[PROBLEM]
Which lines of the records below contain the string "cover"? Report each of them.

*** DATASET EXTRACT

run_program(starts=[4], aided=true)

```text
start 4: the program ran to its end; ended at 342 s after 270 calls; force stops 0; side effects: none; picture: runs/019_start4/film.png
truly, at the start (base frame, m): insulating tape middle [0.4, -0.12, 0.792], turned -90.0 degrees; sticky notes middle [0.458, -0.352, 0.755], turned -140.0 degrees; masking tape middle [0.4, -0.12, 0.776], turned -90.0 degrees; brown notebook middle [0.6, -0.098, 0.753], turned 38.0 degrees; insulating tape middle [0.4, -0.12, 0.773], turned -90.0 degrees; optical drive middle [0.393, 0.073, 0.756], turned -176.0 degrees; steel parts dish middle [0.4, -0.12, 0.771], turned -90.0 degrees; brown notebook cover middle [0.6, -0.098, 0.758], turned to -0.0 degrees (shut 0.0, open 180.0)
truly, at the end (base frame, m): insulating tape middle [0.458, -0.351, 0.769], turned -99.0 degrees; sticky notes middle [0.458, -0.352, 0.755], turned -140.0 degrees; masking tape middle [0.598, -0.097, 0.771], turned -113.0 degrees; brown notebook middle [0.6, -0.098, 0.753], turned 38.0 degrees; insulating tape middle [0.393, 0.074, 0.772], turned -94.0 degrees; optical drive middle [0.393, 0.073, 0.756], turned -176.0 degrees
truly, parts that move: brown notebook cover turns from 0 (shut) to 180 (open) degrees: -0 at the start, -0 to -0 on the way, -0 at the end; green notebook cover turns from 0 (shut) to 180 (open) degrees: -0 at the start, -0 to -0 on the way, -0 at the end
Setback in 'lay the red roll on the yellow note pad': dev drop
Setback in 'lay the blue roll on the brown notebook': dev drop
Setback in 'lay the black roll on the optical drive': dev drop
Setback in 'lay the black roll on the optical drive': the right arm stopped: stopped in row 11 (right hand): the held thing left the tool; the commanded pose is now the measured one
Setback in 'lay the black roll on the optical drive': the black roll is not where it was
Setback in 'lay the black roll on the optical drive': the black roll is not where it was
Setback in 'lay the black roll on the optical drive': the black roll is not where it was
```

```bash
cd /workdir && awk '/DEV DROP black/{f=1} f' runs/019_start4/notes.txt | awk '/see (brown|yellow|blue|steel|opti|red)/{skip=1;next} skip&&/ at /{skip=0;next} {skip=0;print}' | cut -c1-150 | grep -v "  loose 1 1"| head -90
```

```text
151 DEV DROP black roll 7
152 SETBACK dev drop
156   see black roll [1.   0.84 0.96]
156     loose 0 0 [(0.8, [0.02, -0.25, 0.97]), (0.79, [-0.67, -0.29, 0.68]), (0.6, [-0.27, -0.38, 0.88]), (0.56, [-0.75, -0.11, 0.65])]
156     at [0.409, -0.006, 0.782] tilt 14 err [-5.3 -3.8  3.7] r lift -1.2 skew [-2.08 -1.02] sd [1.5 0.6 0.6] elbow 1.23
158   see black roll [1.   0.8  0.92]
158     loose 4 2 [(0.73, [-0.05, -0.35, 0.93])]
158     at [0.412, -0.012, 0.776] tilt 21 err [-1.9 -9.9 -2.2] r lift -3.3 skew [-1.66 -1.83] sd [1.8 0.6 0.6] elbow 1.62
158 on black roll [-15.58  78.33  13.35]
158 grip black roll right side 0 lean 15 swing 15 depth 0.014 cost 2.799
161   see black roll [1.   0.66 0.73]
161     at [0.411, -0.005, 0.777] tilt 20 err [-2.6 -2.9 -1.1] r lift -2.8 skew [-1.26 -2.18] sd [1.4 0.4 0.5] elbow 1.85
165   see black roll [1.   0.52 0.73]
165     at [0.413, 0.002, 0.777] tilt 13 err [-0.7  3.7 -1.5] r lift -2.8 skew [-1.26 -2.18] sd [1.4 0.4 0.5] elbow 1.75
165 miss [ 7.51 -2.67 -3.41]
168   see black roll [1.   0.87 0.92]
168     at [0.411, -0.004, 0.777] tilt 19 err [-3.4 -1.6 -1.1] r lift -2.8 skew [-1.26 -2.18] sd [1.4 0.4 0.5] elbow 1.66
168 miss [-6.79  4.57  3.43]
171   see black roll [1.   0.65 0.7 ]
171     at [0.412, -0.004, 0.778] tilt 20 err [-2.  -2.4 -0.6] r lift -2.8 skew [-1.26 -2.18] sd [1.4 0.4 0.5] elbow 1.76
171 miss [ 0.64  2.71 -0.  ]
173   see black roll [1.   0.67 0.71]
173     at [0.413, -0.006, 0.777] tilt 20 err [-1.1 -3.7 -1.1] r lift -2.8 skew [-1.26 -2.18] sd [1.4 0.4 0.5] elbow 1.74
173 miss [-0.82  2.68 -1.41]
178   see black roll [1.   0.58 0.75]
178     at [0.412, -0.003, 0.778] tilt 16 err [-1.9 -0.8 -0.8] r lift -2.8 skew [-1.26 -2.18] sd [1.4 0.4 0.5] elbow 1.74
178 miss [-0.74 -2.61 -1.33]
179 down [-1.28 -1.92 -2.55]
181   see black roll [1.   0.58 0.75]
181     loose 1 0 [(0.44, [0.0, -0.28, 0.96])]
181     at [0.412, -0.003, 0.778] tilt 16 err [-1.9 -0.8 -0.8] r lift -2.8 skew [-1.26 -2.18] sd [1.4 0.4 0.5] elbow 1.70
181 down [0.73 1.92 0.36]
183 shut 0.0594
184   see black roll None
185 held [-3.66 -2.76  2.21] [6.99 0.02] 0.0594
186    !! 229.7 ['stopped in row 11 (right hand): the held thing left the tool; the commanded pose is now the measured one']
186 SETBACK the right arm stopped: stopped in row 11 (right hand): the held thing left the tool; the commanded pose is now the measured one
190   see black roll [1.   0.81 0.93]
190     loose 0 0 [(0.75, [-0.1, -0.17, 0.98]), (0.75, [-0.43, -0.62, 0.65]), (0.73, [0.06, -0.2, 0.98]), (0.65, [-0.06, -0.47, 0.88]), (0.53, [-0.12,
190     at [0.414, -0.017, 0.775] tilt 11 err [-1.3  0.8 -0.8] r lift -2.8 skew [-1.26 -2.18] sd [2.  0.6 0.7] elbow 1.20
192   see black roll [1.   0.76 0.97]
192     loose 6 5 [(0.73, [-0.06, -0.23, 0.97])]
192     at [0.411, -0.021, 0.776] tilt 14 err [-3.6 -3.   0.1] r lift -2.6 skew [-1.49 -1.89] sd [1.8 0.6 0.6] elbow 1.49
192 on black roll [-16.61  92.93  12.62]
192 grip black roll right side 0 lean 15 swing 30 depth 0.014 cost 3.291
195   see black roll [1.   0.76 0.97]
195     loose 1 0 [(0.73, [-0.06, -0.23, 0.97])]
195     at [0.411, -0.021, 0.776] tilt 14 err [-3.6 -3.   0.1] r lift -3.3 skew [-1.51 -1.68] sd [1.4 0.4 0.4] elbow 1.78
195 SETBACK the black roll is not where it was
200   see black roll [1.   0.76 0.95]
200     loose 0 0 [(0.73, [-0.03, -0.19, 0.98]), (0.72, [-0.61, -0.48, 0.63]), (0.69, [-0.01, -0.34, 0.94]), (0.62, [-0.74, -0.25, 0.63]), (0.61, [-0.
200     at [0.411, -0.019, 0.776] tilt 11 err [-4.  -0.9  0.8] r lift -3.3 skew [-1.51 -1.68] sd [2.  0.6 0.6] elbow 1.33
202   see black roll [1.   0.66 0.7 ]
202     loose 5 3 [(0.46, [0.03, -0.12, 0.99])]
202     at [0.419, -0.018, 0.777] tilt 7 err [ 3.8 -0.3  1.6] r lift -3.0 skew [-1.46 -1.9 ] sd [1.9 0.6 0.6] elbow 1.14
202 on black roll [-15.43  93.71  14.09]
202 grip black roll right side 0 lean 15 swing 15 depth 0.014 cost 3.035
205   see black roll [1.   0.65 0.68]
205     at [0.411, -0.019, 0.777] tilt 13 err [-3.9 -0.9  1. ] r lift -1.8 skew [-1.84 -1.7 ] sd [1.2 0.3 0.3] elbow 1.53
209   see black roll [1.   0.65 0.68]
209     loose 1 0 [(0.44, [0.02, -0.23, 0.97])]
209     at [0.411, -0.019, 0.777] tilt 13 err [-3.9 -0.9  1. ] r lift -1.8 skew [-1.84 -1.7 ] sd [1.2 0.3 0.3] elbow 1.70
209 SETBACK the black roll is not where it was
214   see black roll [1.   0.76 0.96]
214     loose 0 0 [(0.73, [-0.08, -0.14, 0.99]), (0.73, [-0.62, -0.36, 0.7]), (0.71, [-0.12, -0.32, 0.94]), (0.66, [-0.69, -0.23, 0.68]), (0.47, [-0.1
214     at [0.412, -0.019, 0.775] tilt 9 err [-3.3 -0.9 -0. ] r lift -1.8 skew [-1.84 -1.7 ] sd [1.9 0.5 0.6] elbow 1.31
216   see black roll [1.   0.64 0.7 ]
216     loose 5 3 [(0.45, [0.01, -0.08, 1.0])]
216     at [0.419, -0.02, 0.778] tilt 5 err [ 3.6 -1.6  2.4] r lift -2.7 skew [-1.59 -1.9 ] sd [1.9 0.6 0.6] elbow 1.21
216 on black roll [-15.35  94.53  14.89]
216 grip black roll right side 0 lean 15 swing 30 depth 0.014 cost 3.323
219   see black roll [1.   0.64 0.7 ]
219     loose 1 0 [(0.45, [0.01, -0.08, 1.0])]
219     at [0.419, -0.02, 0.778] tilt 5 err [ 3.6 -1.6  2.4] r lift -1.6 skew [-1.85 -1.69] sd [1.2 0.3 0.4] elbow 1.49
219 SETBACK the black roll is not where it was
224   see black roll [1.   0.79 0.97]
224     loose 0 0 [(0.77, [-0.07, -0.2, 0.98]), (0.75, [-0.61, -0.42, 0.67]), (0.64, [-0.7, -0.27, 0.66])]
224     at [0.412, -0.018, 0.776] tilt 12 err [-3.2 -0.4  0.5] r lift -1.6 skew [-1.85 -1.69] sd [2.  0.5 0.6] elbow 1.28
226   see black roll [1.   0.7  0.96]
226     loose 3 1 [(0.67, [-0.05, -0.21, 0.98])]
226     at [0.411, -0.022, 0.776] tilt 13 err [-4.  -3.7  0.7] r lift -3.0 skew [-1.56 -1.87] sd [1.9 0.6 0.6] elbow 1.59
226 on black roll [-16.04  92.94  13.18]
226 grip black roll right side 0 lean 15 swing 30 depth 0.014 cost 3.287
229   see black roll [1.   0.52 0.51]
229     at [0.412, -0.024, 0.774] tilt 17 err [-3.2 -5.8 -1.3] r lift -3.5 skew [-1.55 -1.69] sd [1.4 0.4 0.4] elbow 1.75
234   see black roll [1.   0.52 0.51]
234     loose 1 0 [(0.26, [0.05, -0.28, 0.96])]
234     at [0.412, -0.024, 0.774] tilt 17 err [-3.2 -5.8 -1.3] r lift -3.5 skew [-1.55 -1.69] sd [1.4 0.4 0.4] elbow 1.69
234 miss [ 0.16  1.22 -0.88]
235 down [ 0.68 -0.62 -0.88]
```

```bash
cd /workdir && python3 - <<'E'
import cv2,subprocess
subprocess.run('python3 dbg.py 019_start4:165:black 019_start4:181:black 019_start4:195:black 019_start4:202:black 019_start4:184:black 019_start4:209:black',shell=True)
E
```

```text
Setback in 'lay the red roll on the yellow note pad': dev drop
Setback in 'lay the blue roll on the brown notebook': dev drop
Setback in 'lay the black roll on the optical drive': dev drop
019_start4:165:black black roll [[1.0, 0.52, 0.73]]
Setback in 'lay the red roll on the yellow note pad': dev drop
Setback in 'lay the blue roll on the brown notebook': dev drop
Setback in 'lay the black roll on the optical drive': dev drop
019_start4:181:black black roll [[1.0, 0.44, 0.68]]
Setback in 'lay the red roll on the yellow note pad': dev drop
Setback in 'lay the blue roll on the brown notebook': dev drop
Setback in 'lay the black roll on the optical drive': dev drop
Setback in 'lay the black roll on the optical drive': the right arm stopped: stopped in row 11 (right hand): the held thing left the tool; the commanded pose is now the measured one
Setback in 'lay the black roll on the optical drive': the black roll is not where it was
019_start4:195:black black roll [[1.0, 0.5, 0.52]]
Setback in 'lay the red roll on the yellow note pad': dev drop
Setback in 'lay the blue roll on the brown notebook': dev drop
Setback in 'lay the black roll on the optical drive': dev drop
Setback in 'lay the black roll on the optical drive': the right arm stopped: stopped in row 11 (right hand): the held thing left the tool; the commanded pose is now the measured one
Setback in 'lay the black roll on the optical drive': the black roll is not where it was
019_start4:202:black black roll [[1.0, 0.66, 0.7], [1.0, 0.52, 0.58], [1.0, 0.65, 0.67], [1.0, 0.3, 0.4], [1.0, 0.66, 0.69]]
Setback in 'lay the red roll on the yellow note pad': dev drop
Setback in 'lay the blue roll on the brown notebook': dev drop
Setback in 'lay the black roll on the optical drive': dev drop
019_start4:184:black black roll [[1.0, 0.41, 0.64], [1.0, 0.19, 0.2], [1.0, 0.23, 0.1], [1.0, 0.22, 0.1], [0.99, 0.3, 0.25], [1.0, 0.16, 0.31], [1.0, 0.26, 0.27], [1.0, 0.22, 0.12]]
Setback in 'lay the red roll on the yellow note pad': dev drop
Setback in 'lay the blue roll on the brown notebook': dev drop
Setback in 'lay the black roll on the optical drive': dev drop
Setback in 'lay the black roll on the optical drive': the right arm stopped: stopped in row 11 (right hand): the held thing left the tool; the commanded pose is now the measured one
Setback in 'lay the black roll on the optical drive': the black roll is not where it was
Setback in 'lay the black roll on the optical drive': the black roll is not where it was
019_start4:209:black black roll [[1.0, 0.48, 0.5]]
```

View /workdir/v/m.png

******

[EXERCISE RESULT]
truly, at the start (base frame, m): insulating tape middle [0.4, -0.12, 0.792], turned -90.0 degrees; sticky notes middle [0.458, -0.352, 0.755], turned -140.0 degrees; masking tape middle [0.4, -0.12, 0.776], turned -90.0 degrees; brown notebook middle [0.6, -0.098, 0.753], turned 38.0 degrees; insulating tape middle [0.4, -0.12, 0.773], turned -90.0 degrees; optical drive middle [0.393, 0.073, 0.756], turned -176.0 degrees; steel parts dish middle [0.4, -0.12, 0.771], turned -90.0 degrees; brown notebook cover middle [0.6, -0.098, 0.758], turned to -0.0 degrees (shut 0.0, open 180.0)
truly, parts that move: brown notebook cover turns from 0 (shut) to 180 (open) degrees: -0 at the start, -0 to -0 on the way, -0 at the end; green notebook cover turns from 0 (shut) to 180 (open) degrees: -0 at the start, -0 to -0 on the way, -0 at the end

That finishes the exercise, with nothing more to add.